Book Review: “The Long Game” by Simon Rowell (@sirowell_author @text_publishing @EasternRegional)

The Long Game (Text Publishing, 2021) by Simon Rowell

Simon Rowell’s The Long Game is a riveting read, set around the Mornington Peninsula in southeastern Metropolitan Melbourne. Frequent visitors to the beachside suburbs will find this crime thriller particularly enthralling.

The story features Detective Sergeant Zoe Mayer, an instinctual investigator who is recently back from extended leave for PTSD. Her sidekick is a service dog named Harry, a very endearing golden retriever.

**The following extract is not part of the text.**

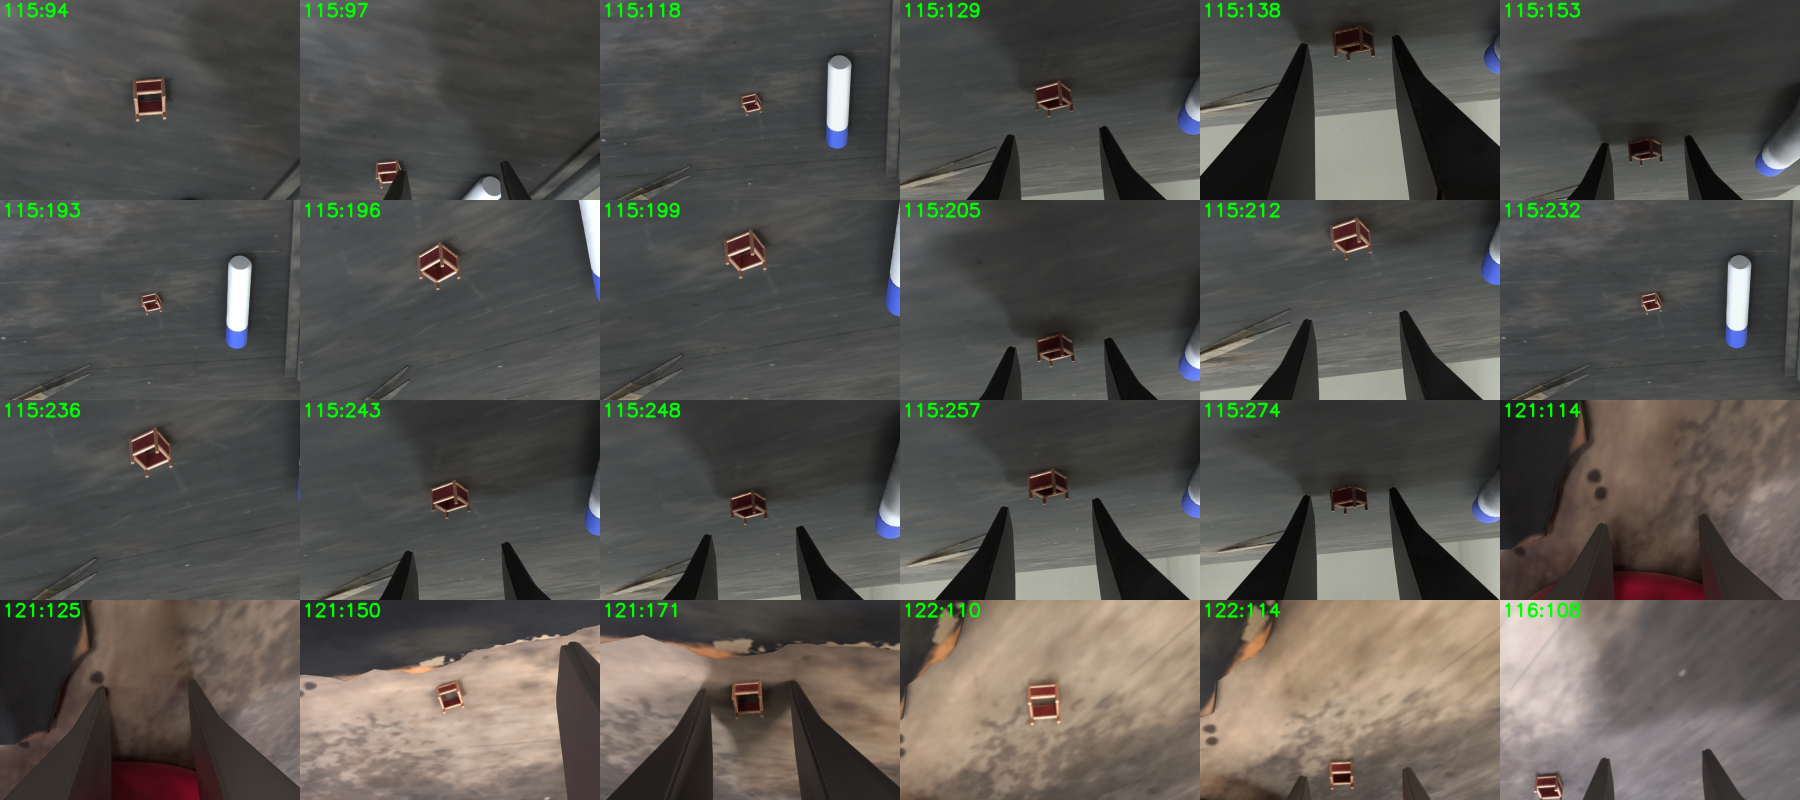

Rowell does a brilliant job concealing what has happened to cause the PTSD – until near the story’s end, which can be maddening to those who cannot help but quickly falling in love with the heroine. People around Zoe seem to either venerate or despise her. It makes readers eager to delve into the great secret that is her past.

As the story unfurls – and as a seemingly straightforward murder case becomes increasingly complicated – we have to admire the author’s control of the narrative pace. There are no minced words nor frivolous details of emotions. Every dialogue is dynamic, designed to accelerate the story’s progress.

Even after an arrest is made, readers are faced with a series of twists and turns that push them to the edge of their seats. We soon realise that the killer is “a fricken genius”, a “planner” who is calm, in control, and dangerously patient.

Throughout the book, there are hints of Agatha Christie’s The Murder of Roger Ackroyd, Thomas Harris’s Black Sunday, and even Dan Brown’s Inferno. There is also a nice combination of cutting-edge technological surveillance, forensic investigation, good old-fashioned deduction, and blood-pumping search and pursuit.

But ultimately The Long Game is unique in its own way, thanks to its meticulously plotted story full of authentic and likeable characters. In the author’s words:

“Although the novel is action-driven, with a tough and clever investigator, I hope that people appreciate Zoe’s resilience against those who want to bring her down. Often, she finds herself isolated, but she maintains faith in her own instincts. She backs herself, which I particularly respect.”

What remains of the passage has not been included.